Charleston Gazette: Hiram Bingham IV, the secret rescuer
January 6, 2011 http://wvgazette.com/Opinion/Editorials/201101061095
CHARLESTON, W.Va. -- Did you know that an idealistic U.S. diplomat disobeyed his Washington superiors early in World War II and saved 2,500 Jews in southern France, before Nazis could ship them to death camps?
Hiram Bingham IV came from an elite family. His grandfather was a missionary to Hawaii, whose writings presaged James Michener's novel about the islands. His father was an archeologist who discovered the sky-high Inca ruins of Machu Picchu, and reportedly became the model for fictional Indiana Jones. The father also married a Tiffany heiress and became a U.S. senator and governor of Connecticut.
The son attended both Yale and Harvard. He joined the foreign service and held various overseas posts before being assigned to Marseille in 1939. After Nazis overran Western Europe and began impounding Jews, the U.S. State Department took a hands-off posture, refusing to help Jews flee to safety.
But Bingham was horrified by the plight of refugees, including German intellectuals who had opposed Adolf Hitler. He hid some in his own home, and privately paid their escape expenses. Directly disobeying Washington, the junior diplomat issued 2,500 exit visas in a 10-month blitz. He saved famous figures such as artist Marc Chagall, Nobel Prize-winning medical researcher Otto Meyerhof, scholar Hannah Arendt, painter-sculptor Max Ernst and others.
Bingham also protested against squalid camps where France's turncoat Vichy government held refugees.
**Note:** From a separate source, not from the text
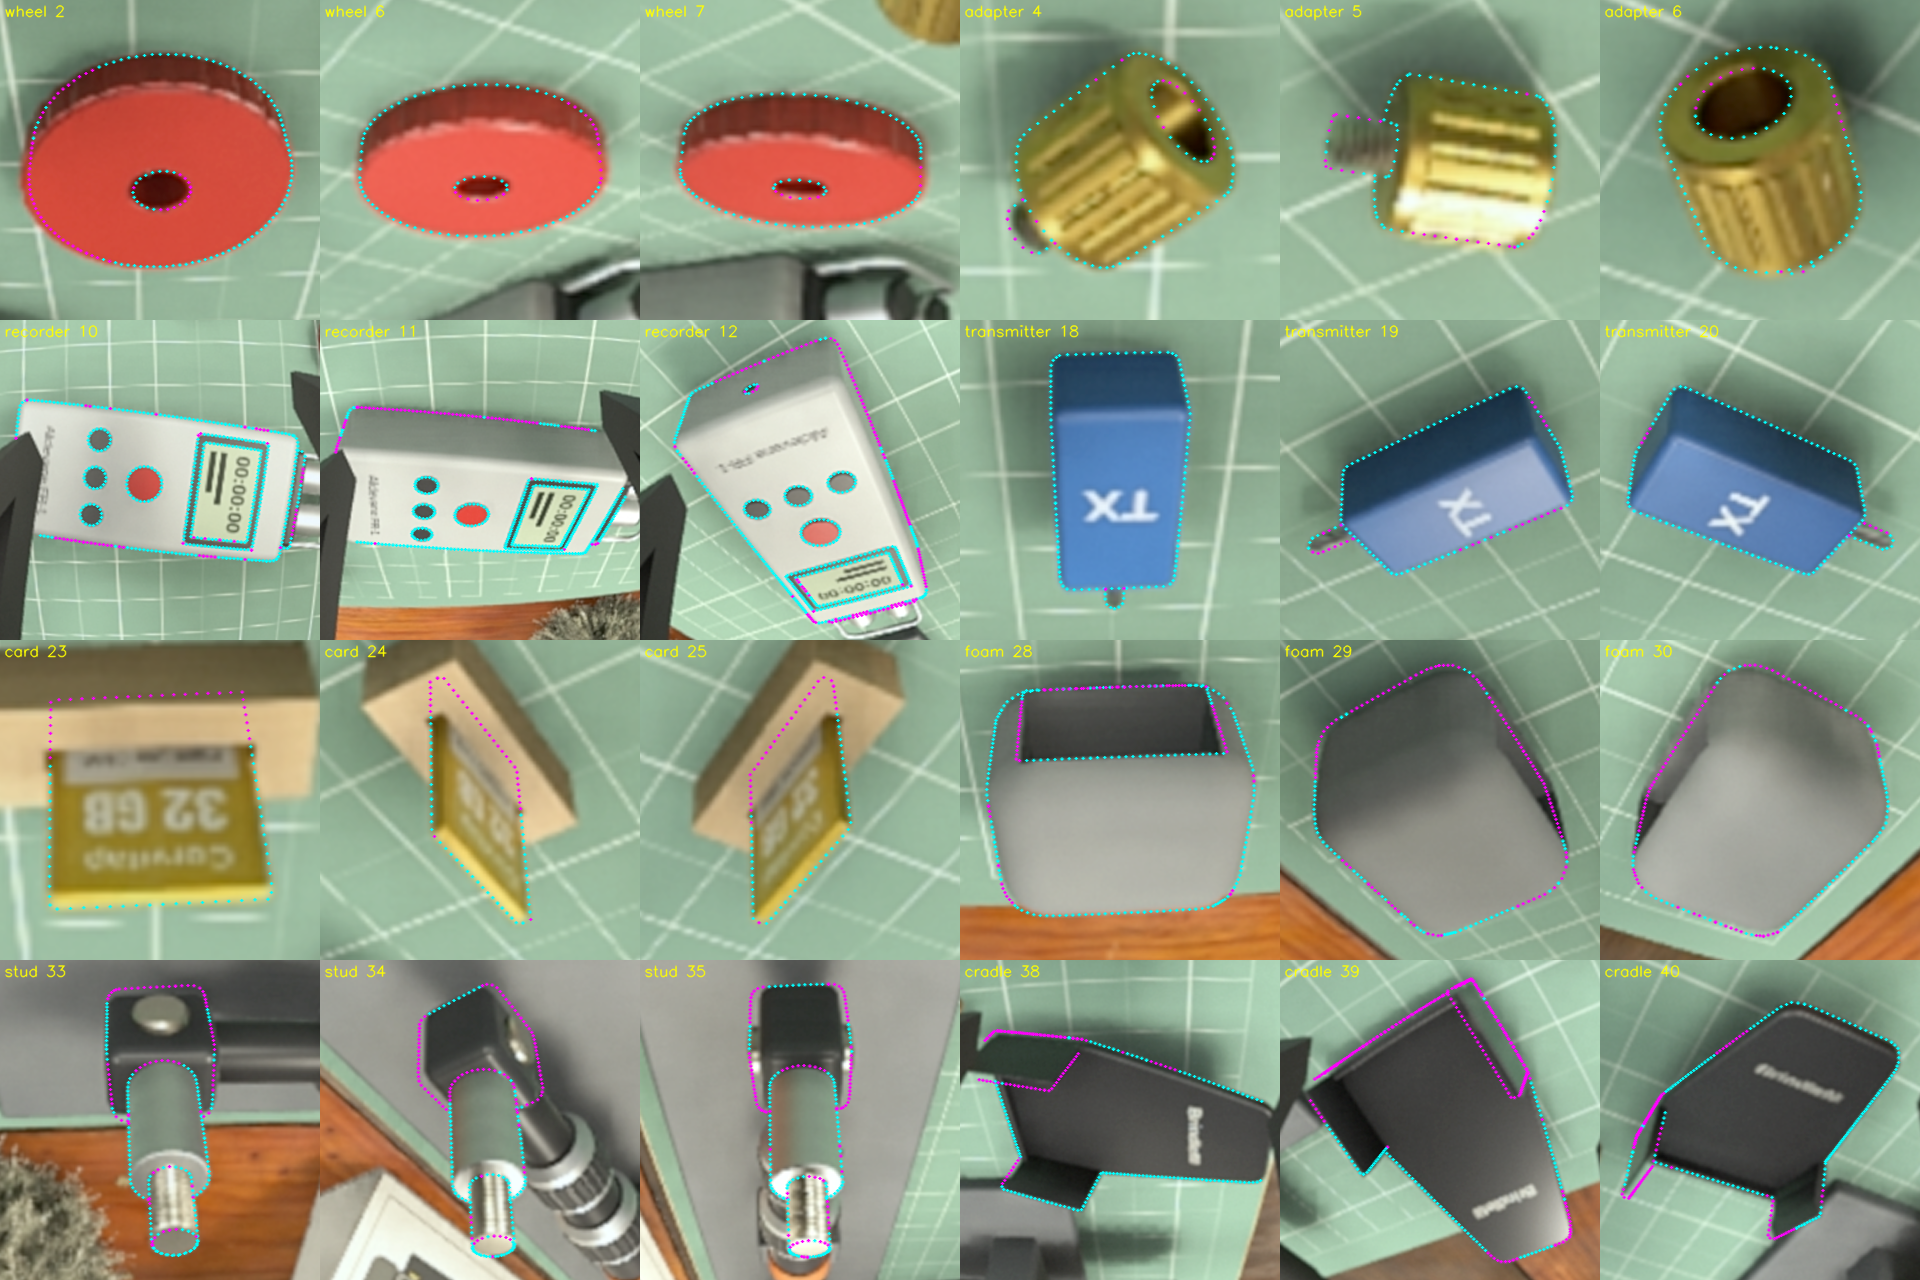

Washington swiftly silenced Bingham, transferring him to Argentina. From there, he reported the arrival of Nazi criminals as the war neared an end. Ostracized by the State Department, the diplomat resigned in 1945 and spent the rest of his life in obscurity at a Connecticut farm. He died nearly penniless in 1988.
His family never knew why his diplomatic career failed. But after his death, his sons found hidden packets of letters and documents about his Marseille actions. They made them public.
In 2002, Secretary of State Colin Powell gave Bingham a posthumous "Constructive Dissent" award. In 2006, Congress approved a commemorative postage stamp calling him a "Distinguished American Diplomat." The Episcopal Church included him in a list of "American Saints." Other belated honors were given.
Amid all the world's evil, it's heartening to recall that some brave people take humane and noble stands, even if it damages their careers.